Accessibility links

Breaking News
News

Media Activist Amy Goodman Holds Press, Politicians Accountable


Every weekday morning, Amy Goodman brings a variety of stories to a worldwide radio, television and Internet audience as co-host of Democracy Now!, at the beginning of the program she co-founded for Pacifica, an alternative media network, in 1996.

Goodman's topics range widely. One recent program included an in-depth look at the killing of an abortion doctor in Kansas, the struggle of indigenous peoples in Peru and a hunger strike by parents and teachers protesting cutbacks in education funding in Los Angeles, California.

Goodman says she sees the media as a "huge kitchen table that stretches around the globe that we all sit around and debate and discuss the most important issues of the day - war and peace, life and death." She says it is her job as a journalist to bring out "the voices of people closest to the story at the grassroots." Anything less than that, she adds, "is a disservice to a democratic society."

Honing her debate skills at home

Goodman's passion for debate began at her childhood home in Long Island, New York, where she was born in 1957. Her mother, who taught women's literature and history at a local university, was a peace activist.
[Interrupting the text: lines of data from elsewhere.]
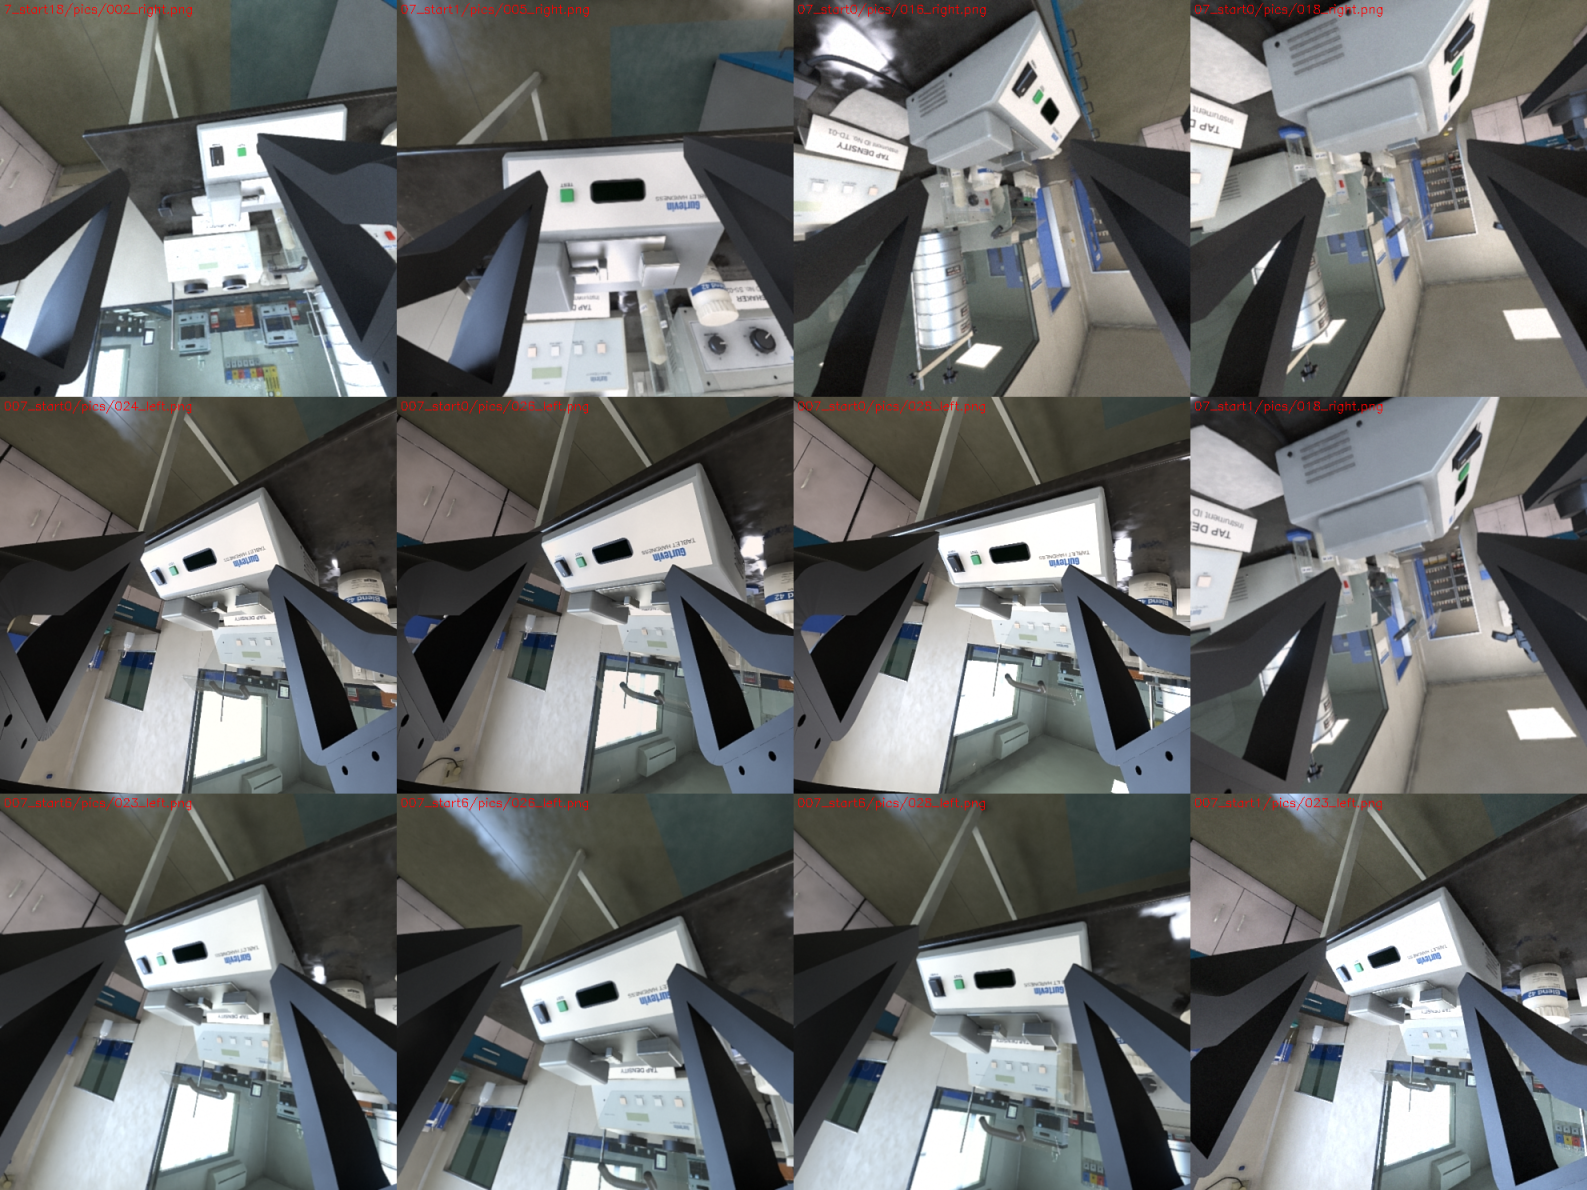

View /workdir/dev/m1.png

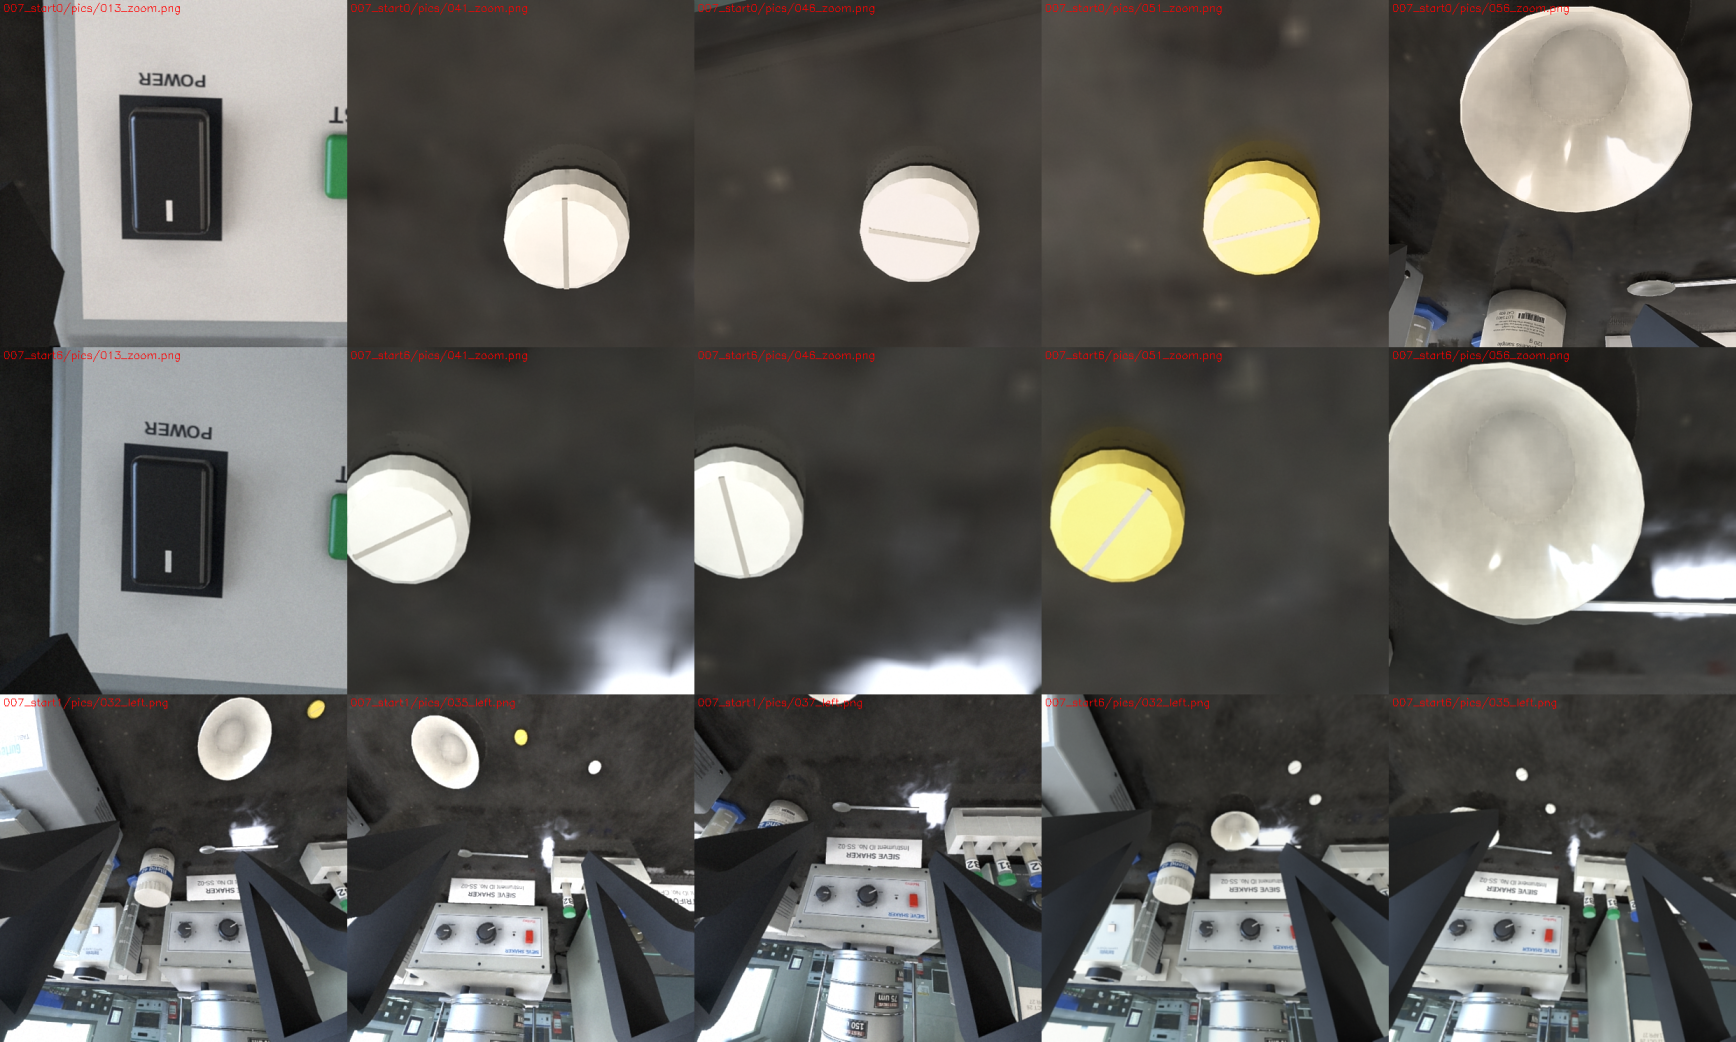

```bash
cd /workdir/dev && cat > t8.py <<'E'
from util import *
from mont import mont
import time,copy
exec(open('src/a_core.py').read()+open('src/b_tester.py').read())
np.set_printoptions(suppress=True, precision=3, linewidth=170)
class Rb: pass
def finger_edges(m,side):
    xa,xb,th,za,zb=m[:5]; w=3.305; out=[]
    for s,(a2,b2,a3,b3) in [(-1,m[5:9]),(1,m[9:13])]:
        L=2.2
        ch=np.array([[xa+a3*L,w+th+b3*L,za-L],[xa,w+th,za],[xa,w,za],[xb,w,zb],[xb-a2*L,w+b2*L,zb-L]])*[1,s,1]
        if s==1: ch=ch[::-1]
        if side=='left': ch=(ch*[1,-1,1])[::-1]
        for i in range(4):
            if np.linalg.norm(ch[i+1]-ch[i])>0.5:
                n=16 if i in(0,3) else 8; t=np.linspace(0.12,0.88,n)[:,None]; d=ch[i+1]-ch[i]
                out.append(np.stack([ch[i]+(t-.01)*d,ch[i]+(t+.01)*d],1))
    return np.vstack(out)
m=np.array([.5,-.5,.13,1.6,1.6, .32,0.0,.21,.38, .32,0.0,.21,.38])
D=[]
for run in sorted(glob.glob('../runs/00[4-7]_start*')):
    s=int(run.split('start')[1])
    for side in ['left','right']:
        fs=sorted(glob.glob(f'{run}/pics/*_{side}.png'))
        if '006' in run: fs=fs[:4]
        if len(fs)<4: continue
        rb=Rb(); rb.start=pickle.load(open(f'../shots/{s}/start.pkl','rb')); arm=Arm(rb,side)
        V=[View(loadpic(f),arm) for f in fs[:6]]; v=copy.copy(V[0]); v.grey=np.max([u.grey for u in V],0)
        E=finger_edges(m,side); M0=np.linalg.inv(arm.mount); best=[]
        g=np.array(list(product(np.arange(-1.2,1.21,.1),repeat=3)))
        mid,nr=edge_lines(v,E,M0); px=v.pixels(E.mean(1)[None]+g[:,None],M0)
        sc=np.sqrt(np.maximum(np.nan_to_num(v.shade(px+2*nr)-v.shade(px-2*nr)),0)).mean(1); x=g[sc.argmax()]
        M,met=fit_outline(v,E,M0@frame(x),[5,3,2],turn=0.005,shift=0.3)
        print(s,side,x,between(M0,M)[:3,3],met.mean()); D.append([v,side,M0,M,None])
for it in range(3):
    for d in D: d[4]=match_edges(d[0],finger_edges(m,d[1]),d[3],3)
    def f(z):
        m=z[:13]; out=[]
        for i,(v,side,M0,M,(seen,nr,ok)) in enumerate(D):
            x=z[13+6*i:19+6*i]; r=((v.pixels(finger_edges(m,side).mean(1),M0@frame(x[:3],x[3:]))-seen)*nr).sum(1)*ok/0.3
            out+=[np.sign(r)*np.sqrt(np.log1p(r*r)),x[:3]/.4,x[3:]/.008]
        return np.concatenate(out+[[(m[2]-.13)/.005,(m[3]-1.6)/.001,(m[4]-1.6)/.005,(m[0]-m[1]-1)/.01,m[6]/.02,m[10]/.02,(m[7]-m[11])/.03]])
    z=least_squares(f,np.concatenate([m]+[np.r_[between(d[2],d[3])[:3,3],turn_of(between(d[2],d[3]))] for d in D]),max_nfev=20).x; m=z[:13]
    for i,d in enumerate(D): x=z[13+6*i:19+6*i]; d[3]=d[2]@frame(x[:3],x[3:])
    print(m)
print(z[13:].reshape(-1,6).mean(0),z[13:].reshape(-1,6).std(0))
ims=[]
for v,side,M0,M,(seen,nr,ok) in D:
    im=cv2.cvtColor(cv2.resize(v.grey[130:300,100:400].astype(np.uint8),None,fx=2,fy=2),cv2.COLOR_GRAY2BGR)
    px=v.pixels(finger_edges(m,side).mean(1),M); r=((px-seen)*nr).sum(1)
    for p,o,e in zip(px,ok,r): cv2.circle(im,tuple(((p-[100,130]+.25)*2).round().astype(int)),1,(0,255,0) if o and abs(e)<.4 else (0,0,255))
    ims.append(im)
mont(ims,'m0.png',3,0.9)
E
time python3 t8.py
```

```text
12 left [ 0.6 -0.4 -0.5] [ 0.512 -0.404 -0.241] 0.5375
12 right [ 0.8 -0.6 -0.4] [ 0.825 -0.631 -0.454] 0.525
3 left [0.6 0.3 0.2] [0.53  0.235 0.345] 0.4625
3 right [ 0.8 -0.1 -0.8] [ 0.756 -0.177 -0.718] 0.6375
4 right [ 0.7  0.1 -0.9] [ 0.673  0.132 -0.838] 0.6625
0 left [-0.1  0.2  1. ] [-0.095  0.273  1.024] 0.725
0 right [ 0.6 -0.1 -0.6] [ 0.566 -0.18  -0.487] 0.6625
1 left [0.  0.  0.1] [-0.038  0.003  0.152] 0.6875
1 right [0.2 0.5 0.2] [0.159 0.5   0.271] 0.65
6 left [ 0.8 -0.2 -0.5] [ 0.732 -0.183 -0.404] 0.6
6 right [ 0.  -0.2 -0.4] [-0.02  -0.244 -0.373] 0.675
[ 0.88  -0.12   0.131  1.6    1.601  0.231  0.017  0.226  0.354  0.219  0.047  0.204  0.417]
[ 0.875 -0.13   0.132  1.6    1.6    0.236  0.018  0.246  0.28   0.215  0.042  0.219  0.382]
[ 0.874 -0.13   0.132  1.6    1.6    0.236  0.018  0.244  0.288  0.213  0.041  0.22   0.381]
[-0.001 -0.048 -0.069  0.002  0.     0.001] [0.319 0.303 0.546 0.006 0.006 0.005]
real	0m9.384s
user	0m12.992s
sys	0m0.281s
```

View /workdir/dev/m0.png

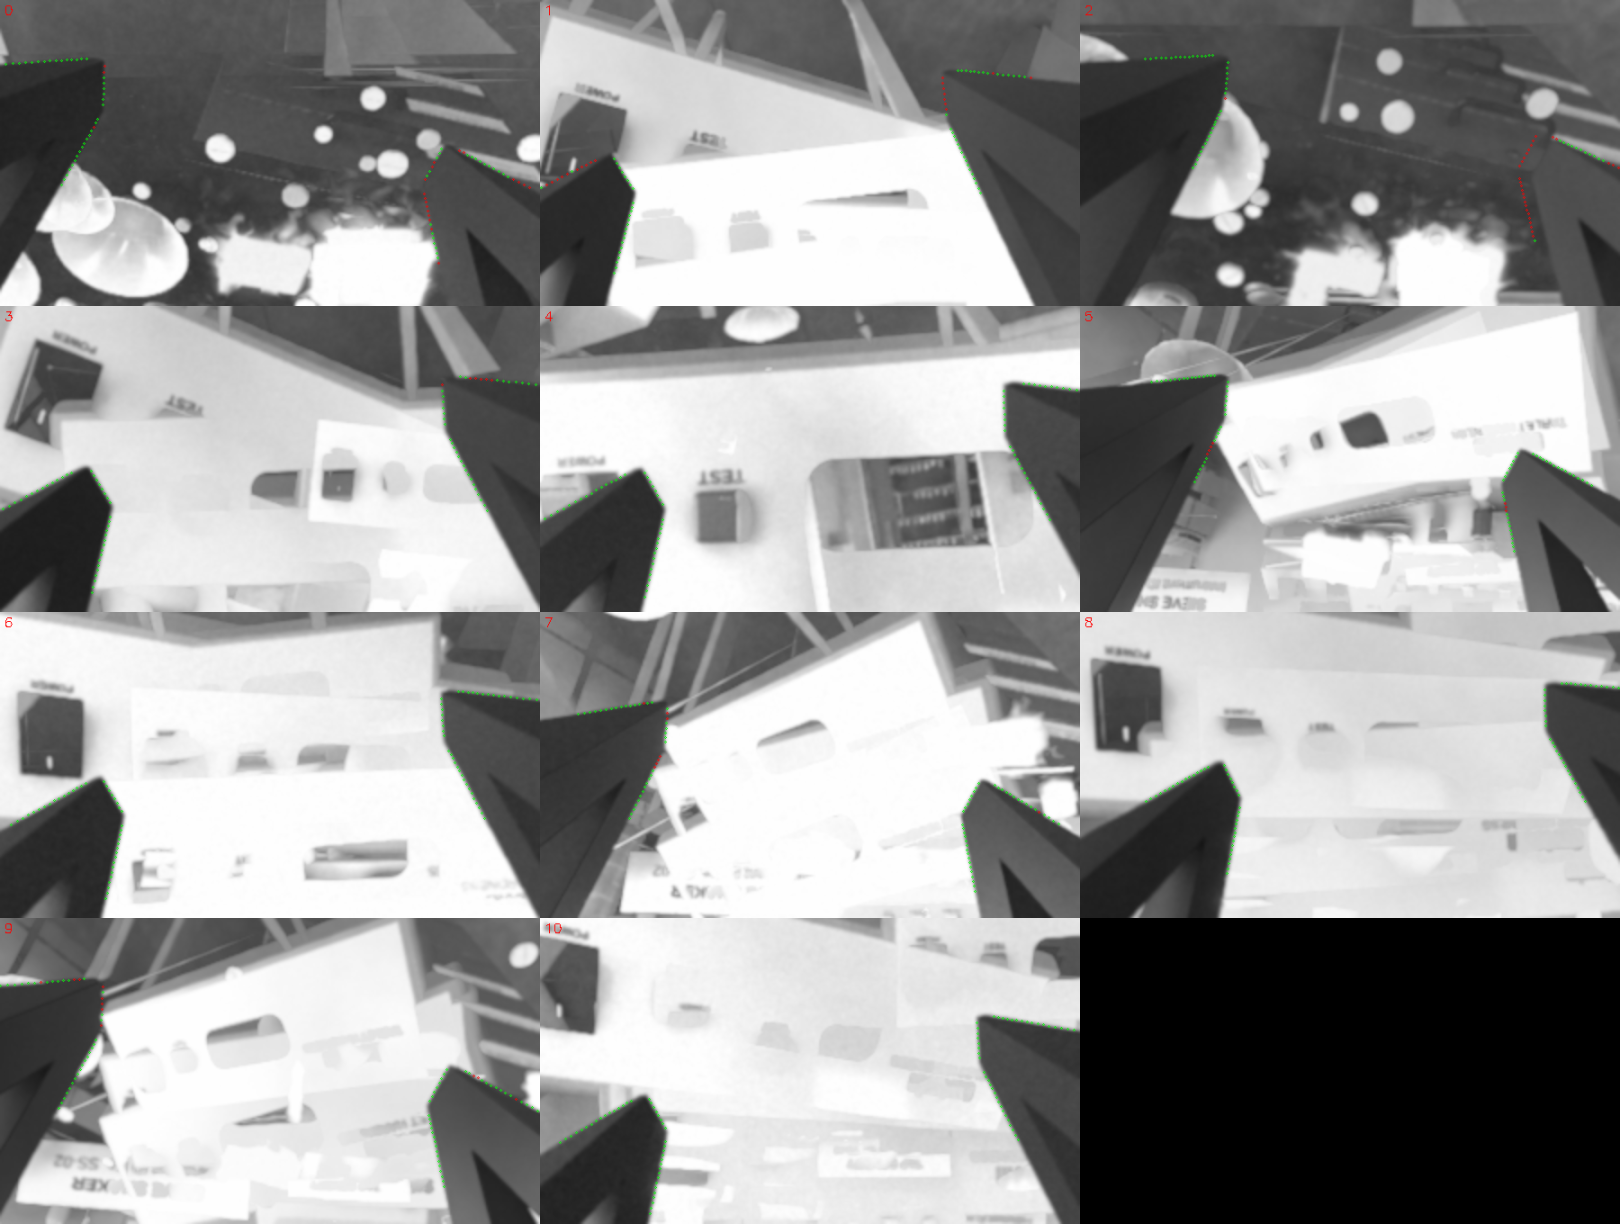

Her father was a doctor and sat on the neighborhood's library board and was chairman of a task force to make racial integration a reality in the local schools.

Not everyone in Goodman's family agreed on every issue. In fact, Goodman recalls her own kitchen table as a place for free and highly spirited debate.

"When friends would come over for dinner, they would say, 'I can't believe how you argue, and then you're expressing your greatest love for your mother or your father or your brothers right after[ward]!'" She would tell them that debate and discussion was "our way of expressing appreciation and respect. [And] that is what media should be [also]."

Pointing out media bias

Goodman has had many years to develop her own perspective on the media. She was news director for WBAI, a listener-supported Pacifica radio station in New York City, for more than a decade.

Goodman says that the mainstream media often simply reinforce - rather than challenge - the status quo, and that can have serious consequences. Goodman cites a study by the national media watchdog group Fairness and Accuracy in Reporting, or FAIR, which tracked the four major nightly newscasts in the two weeks surrounding then-U.S. Secretary of State's Colin Powell's speech to the United Nations [on] February 5th, 2003, advocating war with Iraq.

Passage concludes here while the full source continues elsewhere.